Jmbwl · 06/08/2019 11:57

I spoke to his dad about it all and even he didn’t know what to say to me. (I get on very well with his dad he’s an easy person to talk to) he knows how difficult he can be but even he has told him if he messes this up then he’s a mug but he doesn’t see it. I actually asked him if he was with me out of convenience or if he wanted to be here and he just started laughing and said if I want to go I’d just go

OP posts:
M0RVEN · 06/08/2019 11:58

Get rid or he will destroy you. You can’t fix him.

Jmbwl · 06/08/2019 12:08

Your right I can’t fix him. He’s literally on a path to self destruction and I don’t think he cares at all. Iv just got out the shower and the first thing he says is can we have sex now I just said no I’m going out so he’s walked away moody but I really don’t care i need to clear my mind and decide my next steps from here

OP posts:
lialiana · 06/08/2019 12:09

This sounds like he's an emotional abuser. You deserve better.

Oblomov19 · 06/08/2019 12:13

You cheated on him and he's never got over it. When he gets drunk that nasty side of his character, and the hurt, comes out.

This is not ok. Will counselling even repair the damage done? I suspect not.

Oblomov19 · 06/08/2019 12:13

You cheated on him and he's never got over it. When he gets drunk that nasty side of his character, and the hurt, comes out.

This is not ok. Will counselling even repair the damage done? I suspect not.

HollowTalk · 06/08/2019 12:22

Couples counselling with that prick? No way.

Did he move into your house, OP?

HollowTalk · 06/08/2019 12:22

Couples counselling with that prick? No way.

Did he move into your house, OP?

Jmbwl · 06/08/2019 12:40

Yeah he lives in my house with me, and yeah I did when I was 16 but that’s 14 years ago and if it scarred him that much why did he get back with me 3 years ago which is what I keep asking him and he just said he doesn’t know

OP posts:
lialiana · 06/08/2019 12:44

Struggling to get over you cheating on him all those years ago does not give him the right to deliberately hurt you. You deserve better, and you can't have your kids learn that this the way to treat people.

MollyButton · 06/08/2019 12:51

You didn't cause this.
You can't cure it.
And you can't control it.

Just as with his drinking problems.

You can though get over him.
The first step is to put as much space between him and you as possible. Limit interaction to be about the children, and limit the means of communication there to the minimum. Even in the short term have a friend or someone monitor it for you.
Then get counselling for yourself.
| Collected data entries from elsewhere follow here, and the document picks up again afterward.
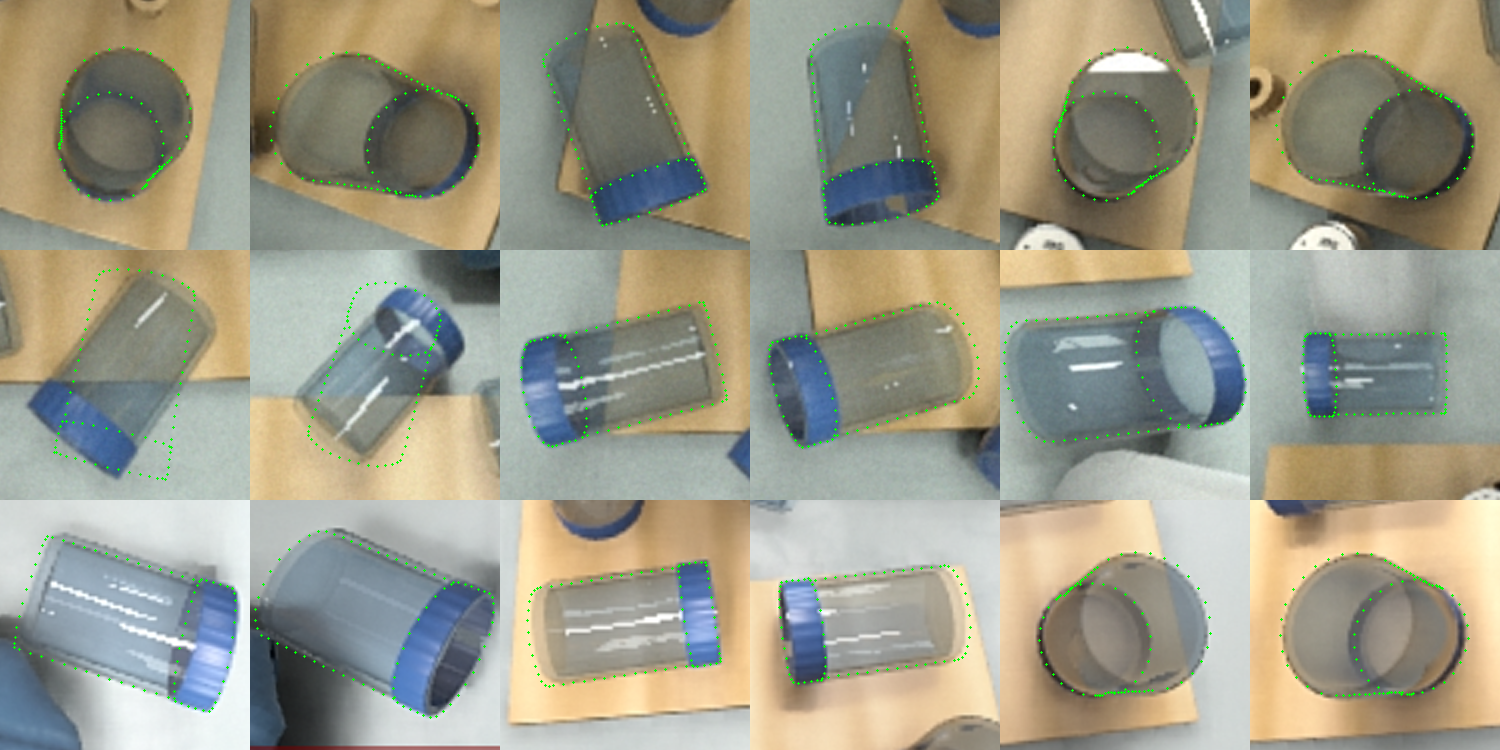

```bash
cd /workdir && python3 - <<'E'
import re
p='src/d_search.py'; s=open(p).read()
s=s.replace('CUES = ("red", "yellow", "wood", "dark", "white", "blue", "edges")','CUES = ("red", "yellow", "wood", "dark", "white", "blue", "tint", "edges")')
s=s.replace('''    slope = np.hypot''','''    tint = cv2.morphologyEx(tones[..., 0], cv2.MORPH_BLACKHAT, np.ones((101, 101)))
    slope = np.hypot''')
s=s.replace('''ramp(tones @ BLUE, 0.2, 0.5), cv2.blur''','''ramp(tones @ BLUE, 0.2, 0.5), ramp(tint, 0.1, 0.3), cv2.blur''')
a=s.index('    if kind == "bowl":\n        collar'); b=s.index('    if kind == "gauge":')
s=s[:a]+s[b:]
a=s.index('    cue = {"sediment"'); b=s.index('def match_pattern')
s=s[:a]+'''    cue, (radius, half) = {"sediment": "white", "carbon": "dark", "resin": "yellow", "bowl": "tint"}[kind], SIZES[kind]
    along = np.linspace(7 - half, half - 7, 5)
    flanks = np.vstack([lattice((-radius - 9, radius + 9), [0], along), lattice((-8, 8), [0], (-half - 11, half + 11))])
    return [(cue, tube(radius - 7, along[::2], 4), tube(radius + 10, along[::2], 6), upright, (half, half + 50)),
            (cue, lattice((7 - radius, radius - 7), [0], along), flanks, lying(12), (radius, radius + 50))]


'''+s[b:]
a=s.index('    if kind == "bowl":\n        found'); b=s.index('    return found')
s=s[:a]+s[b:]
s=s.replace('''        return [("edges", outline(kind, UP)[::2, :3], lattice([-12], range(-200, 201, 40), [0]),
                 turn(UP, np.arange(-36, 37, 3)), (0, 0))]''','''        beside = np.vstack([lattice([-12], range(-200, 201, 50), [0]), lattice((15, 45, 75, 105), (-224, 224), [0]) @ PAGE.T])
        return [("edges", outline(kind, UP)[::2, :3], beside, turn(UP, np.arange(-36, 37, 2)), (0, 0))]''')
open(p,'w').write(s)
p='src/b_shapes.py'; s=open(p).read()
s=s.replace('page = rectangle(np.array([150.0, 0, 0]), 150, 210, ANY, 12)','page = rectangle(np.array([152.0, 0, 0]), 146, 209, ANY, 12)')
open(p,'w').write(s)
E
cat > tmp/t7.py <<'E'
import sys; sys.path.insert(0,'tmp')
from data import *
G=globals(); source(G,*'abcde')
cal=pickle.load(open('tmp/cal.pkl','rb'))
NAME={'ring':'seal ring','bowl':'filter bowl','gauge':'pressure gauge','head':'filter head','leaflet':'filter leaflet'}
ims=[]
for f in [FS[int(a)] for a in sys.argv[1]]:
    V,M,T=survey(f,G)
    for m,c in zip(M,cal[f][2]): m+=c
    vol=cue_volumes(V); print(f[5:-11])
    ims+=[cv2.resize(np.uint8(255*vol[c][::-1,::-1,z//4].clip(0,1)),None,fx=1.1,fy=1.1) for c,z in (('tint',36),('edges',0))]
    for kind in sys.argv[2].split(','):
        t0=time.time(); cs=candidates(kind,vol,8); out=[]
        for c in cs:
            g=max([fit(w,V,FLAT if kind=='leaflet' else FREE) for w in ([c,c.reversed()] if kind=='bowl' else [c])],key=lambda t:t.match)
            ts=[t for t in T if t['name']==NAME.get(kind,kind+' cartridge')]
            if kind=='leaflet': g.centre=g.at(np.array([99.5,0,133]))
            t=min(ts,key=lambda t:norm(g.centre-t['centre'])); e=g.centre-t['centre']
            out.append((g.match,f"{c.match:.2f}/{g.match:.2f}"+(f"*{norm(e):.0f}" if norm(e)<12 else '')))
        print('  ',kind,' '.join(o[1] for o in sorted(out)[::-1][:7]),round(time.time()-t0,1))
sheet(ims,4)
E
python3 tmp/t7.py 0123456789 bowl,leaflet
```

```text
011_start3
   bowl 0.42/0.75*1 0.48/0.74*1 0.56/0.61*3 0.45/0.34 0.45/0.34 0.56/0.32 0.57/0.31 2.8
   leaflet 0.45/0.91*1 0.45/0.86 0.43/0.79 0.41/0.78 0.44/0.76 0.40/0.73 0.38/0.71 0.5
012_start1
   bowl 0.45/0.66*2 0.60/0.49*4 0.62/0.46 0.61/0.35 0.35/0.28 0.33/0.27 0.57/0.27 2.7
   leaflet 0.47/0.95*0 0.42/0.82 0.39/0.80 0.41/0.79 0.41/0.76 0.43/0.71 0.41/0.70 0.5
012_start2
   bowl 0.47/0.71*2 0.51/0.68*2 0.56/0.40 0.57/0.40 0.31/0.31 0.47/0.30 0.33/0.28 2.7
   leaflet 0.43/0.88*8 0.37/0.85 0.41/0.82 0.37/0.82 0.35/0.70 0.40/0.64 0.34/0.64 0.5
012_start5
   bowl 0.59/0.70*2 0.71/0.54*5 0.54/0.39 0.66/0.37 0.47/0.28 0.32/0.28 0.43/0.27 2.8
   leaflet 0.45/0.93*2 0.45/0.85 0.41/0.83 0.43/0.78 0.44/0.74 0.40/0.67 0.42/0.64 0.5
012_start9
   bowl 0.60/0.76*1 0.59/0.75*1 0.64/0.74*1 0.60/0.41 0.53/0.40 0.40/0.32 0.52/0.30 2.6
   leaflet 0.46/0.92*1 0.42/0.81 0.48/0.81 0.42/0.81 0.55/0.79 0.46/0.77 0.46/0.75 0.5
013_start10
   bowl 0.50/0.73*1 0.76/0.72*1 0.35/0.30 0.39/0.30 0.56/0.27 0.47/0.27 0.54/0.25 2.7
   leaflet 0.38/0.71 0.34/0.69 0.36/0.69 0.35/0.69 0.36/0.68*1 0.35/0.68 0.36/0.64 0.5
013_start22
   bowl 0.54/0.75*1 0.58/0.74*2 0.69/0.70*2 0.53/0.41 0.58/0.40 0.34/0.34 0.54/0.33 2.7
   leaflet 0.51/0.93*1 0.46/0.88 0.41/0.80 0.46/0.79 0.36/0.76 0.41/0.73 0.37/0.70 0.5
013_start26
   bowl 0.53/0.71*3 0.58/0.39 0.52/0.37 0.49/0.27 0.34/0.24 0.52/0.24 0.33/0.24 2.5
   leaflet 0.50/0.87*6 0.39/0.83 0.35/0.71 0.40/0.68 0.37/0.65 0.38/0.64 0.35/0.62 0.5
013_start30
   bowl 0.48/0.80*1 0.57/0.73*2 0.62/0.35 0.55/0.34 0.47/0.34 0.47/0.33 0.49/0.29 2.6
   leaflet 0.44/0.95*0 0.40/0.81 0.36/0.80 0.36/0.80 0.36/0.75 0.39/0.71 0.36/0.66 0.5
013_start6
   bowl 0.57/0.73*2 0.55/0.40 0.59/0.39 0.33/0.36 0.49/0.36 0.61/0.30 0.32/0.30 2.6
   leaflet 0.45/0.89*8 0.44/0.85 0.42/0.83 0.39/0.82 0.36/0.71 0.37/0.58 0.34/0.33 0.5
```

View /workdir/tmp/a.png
There is probably a lot to work on, including the background to you ending up in the hostel in the first place.
You need to build up your self worth. To see he is damaged. And you are quite probably very damaging to each other - partly because of your shared history.

Jmbwl · 06/08/2019 20:49

I came home calmly got my babies took them to my nans, I then returned and spoke with him after a three hour chat we have decided that parting ways is for the best. I actually feel free I’m absolutely gutted but I’m free

OP posts:
RunoutofKitKats · 06/08/2019 22:08

Well done, good decision, he sounds like an awful human being.

Take care of yourself in the coming weeks it's often a difficult time. Go no contact if you can and maybe write a list of all the horrible things he's done and read it back to yourself in moments when you're wavering. Freedom programme would be good too.

Good luck with everything and here's to a brighter future x

pog100 · 06/08/2019 23:38

Clearly much the best decision, well done.

SwordofGryffindor · 06/08/2019 23:59

OP.. A hostel when you where only 16. You've had a very rough life fair play to you for surfing it all.

You deserve happiness after that and should leave him. Feic him

SandyY2K · 07/08/2019 01:55

Good on you for seeing sense. He's not worth it.

Shooturlocalmethdealer · 07/08/2019 02:36

A drunk mans talk is a sober mans thought. Leave.